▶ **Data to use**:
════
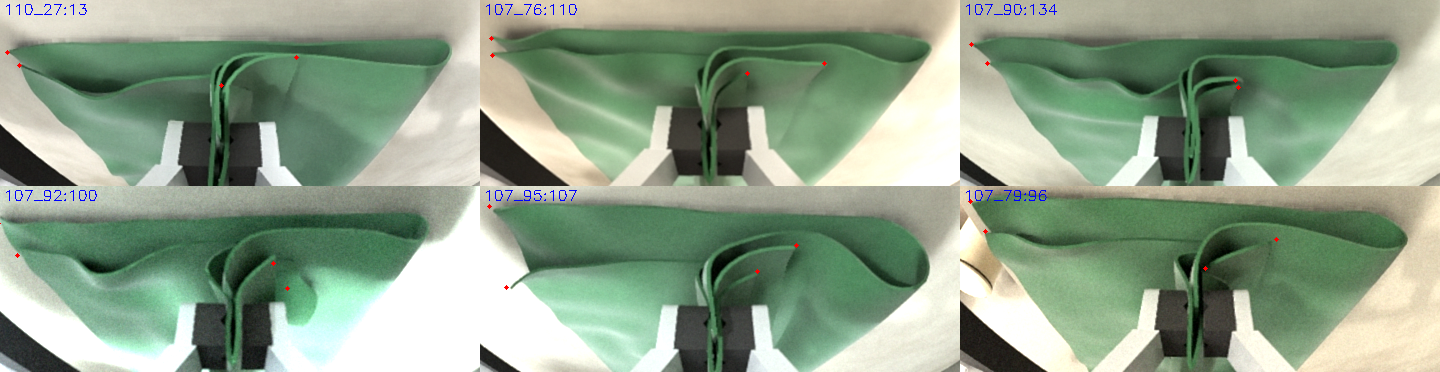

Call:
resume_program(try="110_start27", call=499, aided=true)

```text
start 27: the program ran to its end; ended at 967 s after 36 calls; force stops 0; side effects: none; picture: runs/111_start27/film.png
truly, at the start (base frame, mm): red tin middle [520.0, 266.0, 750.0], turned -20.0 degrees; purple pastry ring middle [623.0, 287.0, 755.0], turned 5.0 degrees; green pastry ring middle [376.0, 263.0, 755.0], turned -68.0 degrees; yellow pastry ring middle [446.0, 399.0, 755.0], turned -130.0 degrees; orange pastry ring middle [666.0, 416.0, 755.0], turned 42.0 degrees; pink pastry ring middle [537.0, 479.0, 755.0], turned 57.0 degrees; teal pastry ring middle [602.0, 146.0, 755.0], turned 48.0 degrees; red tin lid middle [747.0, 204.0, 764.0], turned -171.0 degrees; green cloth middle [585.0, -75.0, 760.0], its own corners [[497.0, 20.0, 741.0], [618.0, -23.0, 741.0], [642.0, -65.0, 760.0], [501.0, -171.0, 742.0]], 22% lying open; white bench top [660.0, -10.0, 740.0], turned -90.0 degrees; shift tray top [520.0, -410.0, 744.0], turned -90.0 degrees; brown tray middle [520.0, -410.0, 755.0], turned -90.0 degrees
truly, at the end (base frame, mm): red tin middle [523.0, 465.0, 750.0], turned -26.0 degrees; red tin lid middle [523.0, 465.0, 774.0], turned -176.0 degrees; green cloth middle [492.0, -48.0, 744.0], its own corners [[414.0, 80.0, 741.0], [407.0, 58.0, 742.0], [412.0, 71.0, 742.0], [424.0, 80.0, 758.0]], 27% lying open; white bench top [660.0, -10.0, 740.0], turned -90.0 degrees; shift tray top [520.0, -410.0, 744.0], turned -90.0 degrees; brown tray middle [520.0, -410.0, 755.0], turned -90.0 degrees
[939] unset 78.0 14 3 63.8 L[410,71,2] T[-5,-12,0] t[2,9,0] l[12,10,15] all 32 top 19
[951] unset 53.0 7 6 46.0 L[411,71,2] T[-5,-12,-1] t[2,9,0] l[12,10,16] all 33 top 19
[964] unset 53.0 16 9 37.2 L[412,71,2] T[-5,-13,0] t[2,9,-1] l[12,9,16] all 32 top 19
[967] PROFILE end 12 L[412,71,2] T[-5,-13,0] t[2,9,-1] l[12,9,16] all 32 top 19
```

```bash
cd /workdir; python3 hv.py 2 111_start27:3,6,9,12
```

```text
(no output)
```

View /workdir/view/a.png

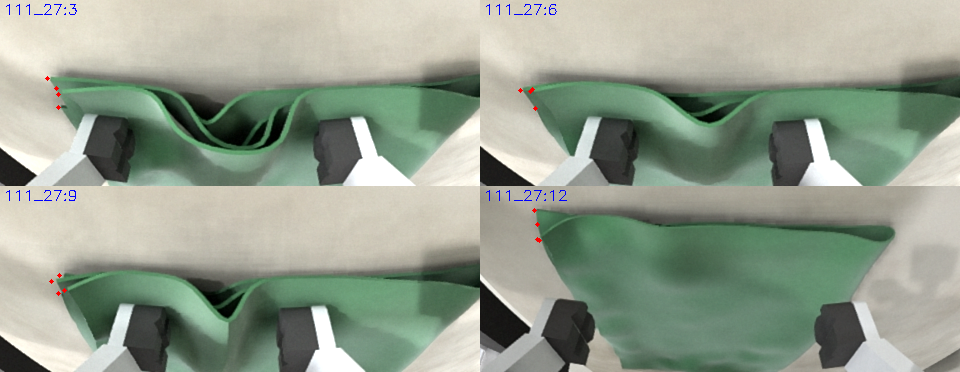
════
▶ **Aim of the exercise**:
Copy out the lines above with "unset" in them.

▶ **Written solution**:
[939] unset 78.0 14 3 63.8 L[410,71,2] T[-5,-12,0] t[2,9,0] l[12,10,15] all 32 top 19
[951] unset 53.0 7 6 46.0 L[411,71,2] T[-5,-12,-1] t[2,9,0] l[12,10,16] all 33 top 19
[964] unset 53.0 16 9 37.2 L[412,71,2] T[-5,-13,0] t[2,9,-1] l[12,9,16] all 32 top 19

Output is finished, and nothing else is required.